AIは優秀。なのになぜ仕事が掻き乱されていくのか
AI 雑談
AIの普及が凄まじいですね。
ほんの数年前まで、言ってる事はめちゃくちゃで信頼性は低い、計算問題すら間違えるっていう完成度だったのに、
今やみんな第一次ソースとして信頼しきってます。
ggrksって言葉が長らくネット上の定型句となっていましたが、最近はチャッピーに聞けに置き換わってるそうです。
僕の働いている会社でもエンジニアだけでなく事務や営業部の人もAIを使っている人が増えている印象です。

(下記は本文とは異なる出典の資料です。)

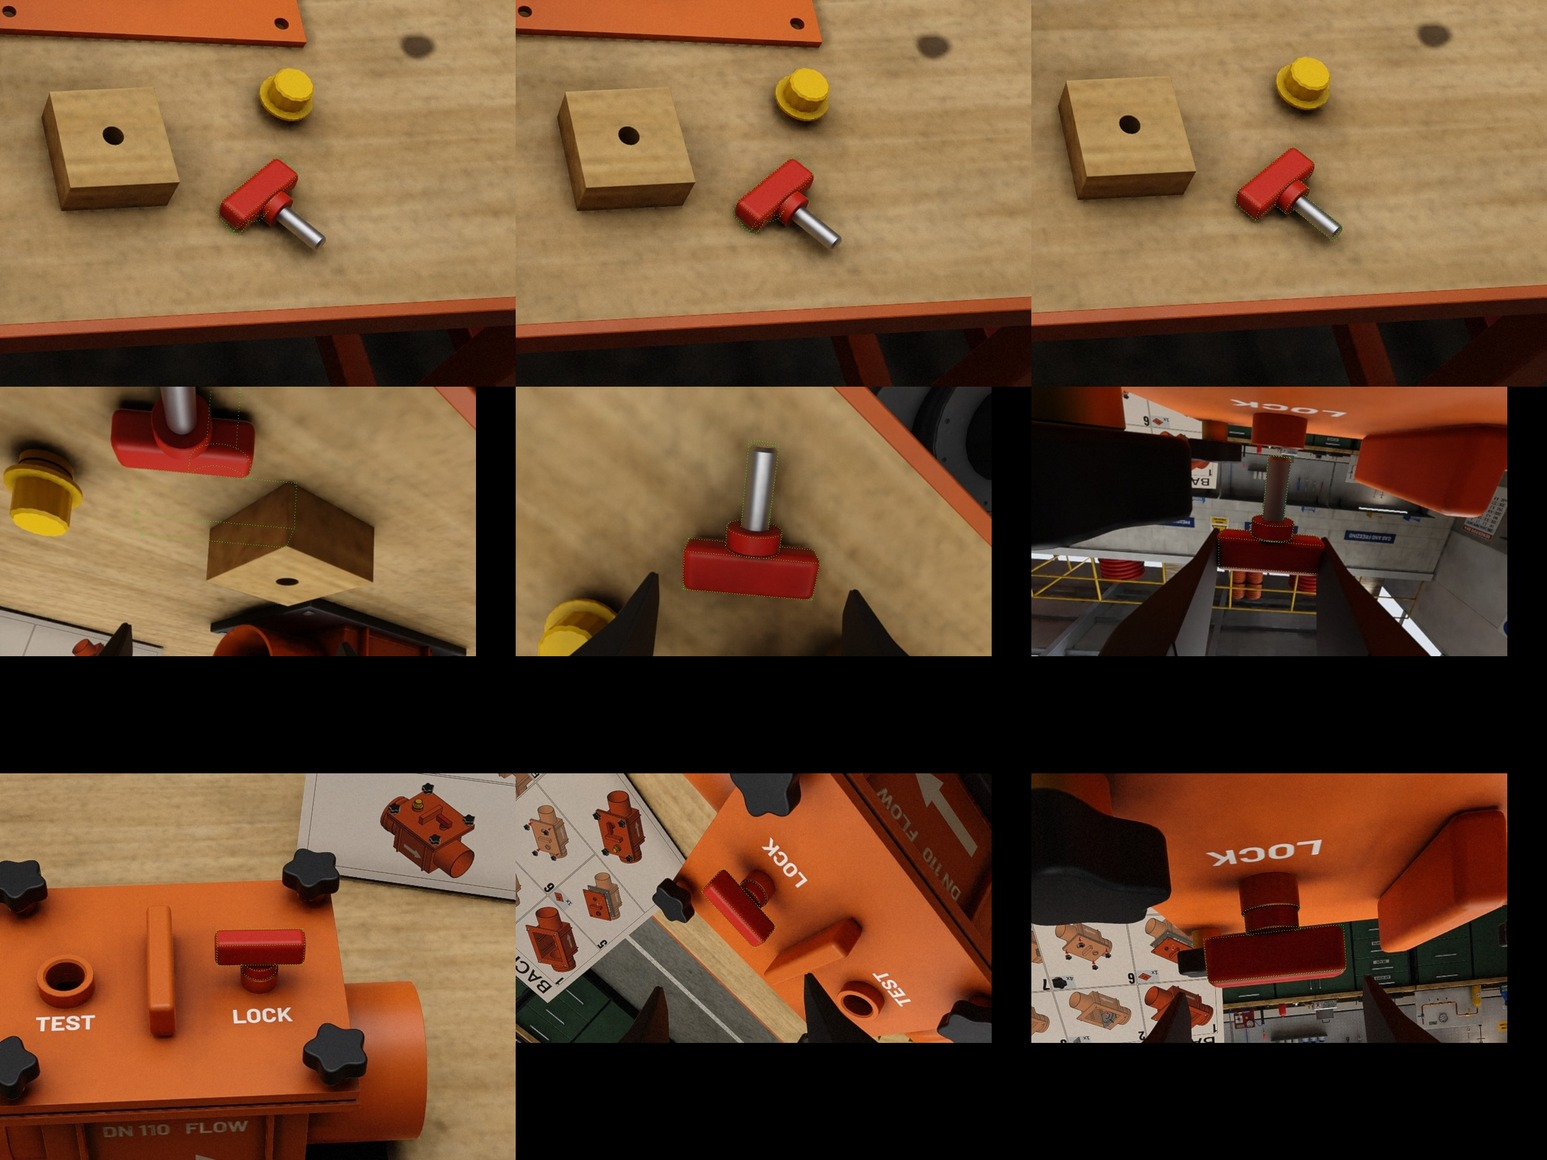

ただ、どうも仕事が効率化されているかっていうとそうでもない気がするんですよね。
単にエンジニアがコードを書くという業務に着目するのであれば、効率はめちゃくちゃ上がったと思います。
しかし、仕様を決めるときにAIで叩き台を作らせて、使った事がない技術名が出てきたらそれをAIに聞いて、それを読んだだけで何でも熟知しているかのような口ぶりで「このやり方で出来るはず」と断定してくる人が増えてきている印象です。
特に厄介なのが依頼をしてくるお客さん。
クラウドソーシング等で特に顕著ですが、AIに仕様を作らせてこの要件で作って下さいって人が結構います。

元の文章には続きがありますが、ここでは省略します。